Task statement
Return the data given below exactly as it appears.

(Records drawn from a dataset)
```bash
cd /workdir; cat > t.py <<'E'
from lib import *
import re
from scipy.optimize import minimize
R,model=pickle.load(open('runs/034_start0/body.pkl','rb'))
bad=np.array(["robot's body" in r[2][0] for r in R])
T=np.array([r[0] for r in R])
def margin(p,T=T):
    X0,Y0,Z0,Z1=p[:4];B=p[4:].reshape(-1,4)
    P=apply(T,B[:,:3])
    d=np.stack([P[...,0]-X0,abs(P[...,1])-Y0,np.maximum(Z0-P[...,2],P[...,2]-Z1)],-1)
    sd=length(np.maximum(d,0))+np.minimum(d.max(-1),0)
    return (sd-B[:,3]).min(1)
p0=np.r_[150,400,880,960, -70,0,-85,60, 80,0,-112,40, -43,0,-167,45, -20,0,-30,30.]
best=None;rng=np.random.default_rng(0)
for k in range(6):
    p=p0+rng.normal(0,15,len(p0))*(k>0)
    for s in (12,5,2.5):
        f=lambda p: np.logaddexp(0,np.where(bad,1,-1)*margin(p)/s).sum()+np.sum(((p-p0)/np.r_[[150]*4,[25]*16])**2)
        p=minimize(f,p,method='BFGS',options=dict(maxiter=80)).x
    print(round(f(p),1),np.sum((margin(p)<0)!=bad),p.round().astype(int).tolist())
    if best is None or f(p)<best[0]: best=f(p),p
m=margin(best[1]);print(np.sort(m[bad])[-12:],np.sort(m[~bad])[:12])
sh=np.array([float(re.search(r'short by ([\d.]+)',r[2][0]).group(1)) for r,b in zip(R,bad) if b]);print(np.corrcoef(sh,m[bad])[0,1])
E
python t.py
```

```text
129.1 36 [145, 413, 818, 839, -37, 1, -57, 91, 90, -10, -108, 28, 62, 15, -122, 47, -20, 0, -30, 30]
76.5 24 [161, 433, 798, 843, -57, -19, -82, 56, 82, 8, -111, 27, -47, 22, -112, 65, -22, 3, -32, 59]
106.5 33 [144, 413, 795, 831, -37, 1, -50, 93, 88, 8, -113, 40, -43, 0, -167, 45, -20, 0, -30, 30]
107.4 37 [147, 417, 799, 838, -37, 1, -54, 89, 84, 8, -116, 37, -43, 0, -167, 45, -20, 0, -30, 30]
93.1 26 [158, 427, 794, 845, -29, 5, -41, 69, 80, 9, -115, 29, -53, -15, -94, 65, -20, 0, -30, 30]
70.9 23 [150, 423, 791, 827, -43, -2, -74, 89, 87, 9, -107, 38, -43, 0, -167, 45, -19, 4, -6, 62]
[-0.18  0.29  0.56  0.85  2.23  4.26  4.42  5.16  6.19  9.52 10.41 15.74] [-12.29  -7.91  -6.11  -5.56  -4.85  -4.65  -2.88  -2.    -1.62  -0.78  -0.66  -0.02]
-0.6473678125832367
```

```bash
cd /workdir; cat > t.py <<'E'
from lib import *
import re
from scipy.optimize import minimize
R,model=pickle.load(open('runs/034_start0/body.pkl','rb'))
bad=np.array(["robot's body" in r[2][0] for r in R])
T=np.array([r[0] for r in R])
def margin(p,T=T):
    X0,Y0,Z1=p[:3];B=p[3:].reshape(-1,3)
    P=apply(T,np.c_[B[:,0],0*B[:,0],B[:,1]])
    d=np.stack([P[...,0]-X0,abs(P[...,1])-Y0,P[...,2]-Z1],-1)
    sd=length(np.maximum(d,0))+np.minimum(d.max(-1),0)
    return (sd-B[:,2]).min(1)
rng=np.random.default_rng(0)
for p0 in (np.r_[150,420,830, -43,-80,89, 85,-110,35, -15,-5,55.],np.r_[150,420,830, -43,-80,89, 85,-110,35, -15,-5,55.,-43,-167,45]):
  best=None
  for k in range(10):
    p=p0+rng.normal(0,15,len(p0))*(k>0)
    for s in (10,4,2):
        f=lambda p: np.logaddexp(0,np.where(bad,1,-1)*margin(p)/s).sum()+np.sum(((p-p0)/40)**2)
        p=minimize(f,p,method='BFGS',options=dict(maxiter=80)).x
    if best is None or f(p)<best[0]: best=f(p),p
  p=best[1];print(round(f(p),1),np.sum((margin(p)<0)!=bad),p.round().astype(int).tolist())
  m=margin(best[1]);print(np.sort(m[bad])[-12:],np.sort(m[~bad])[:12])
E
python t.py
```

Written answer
```bash
cd /workdir; cat > t.py <<'E'
from lib import *
import re
from scipy.optimize import minimize
R,model=pickle.load(open('runs/034_start0/body.pkl','rb'))
bad=np.array(["robot's body" in r[2][0] for r in R])
T=np.array([r[0] for r in R])
def margin(p,T=T):
    X0,Y0,Z0,Z1=p[:4];B=p[4:].reshape(-1,4)
    P=apply(T,B[:,:3])
    d=np.stack([P[...,0]-X0,abs(P[...,1])-Y0,np.maximum(Z0-P[...,2],P[...,2]-Z1)],-1)
    sd=length(np.maximum(d,0))+np.minimum(d.max(-1),0)
    return (sd-B[:,3]).min(1)
p0=np.r_[150,400,880,960, -70,0,-85,60, 80,0,-112,40, -43,0,-167,45, -20,0,-30,30.]
best=None;rng=np.random.default_rng(0)
for k in range(6):
    p=p0+rng.normal(0,15,len(p0))*(k>0)
    for s in (12,5,2.5):
        f=lambda p: np.logaddexp(0,np.where(bad,1,-1)*margin(p)/s).sum()+np.sum(((p-p0)/np.r_[[150]*4,[25]*16])**2)
        p=minimize(f,p,method='BFGS',options=dict(maxiter=80)).x
    print(round(f(p),1),np.sum((margin(p)<0)!=bad),p.round().astype(int).tolist())
    if best is None or f(p)<best[0]: best=f(p),p
m=margin(best[1]);print(np.sort(m[bad])[-12:],np.sort(m[~bad])[:12])
sh=np.array([float(re.search(r'short by ([\d.]+)',r[2][0]).group(1)) for r,b in zip(R,bad) if b]);print(np.corrcoef(sh,m[bad])[0,1])
E
python t.py
```

```text
129.1 36 [145, 413, 818, 839, -37, 1, -57, 91, 90, -10, -108, 28, 62, 15, -122, 47, -20, 0, -30, 30]
76.5 24 [161, 433, 798, 843, -57, -19, -82, 56, 82, 8, -111, 27, -47, 22, -112, 65, -22, 3, -32, 59]
106.5 33 [144, 413, 795, 831, -37, 1, -50, 93, 88, 8, -113, 40, -43, 0, -167, 45, -20, 0, -30, 30]
107.4 37 [147, 417, 799, 838, -37, 1, -54, 89, 84, 8, -116, 37, -43, 0, -167, 45, -20, 0, -30, 30]
93.1 26 [158, 427, 794, 845, -29, 5, -41, 69, 80, 9, -115, 29, -53, -15, -94, 65, -20, 0, -30, 30]
70.9 23 [150, 423, 791, 827, -43, -2, -74, 89, 87, 9, -107, 38, -43, 0, -167, 45, -19, 4, -6, 62]
[-0.18  0.29  0.56  0.85  2.23  4.26  4.42  5.16  6.19  9.52 10.41 15.74] [-12.29  -7.91  -6.11  -5.56  -4.85  -4.65  -2.88  -2.    -1.62  -0.78  -0.66  -0.02]
-0.6473678125832367
```

```bash
cd /workdir; cat > t.py <<'E'
from lib import *
import re
from scipy.optimize import minimize
R,model=pickle.load(open('runs/034_start0/body.pkl','rb'))
bad=np.array(["robot's body" in r[2][0] for r in R])
T=np.array([r[0] for r in R])
def margin(p,T=T):
    X0,Y0,Z1=p[:3];B=p[3:].reshape(-1,3)
    P=apply(T,np.c_[B[:,0],0*B[:,0],B[:,1]])
    d=np.stack([P[...,0]-X0,abs(P[...,1])-Y0,P[...,2]-Z1],-1)
    sd=length(np.maximum(d,0))+np.minimum(d.max(-1),0)
    return (sd-B[:,2]).min(1)
rng=np.random.default_rng(0)
for p0 in (np.r_[150,420,830, -43,-80,89, 85,-110,35, -15,-5,55.],np.r_[150,420,830, -43,-80,89, 85,-110,35, -15,-5,55.,-43,-167,45]):
  best=None
  for k in range(10):
    p=p0+rng.normal(0,15,len(p0))*(k>0)
    for s in (10,4,2):
        f=lambda p: np.logaddexp(0,np.where(bad,1,-1)*margin(p)/s).sum()+np.sum(((p-p0)/40)**2)
        p=minimize(f,p,method='BFGS',options=dict(maxiter=80)).x
    if best is None or f(p)<best[0]: best=f(p),p
  p=best[1];print(round(f(p),1),np.sum((margin(p)<0)!=bad),p.round().astype(int).tolist())
  m=margin(best[1]);print(np.sort(m[bad])[-12:],np.sort(m[~bad])[:12])
E
python t.py
```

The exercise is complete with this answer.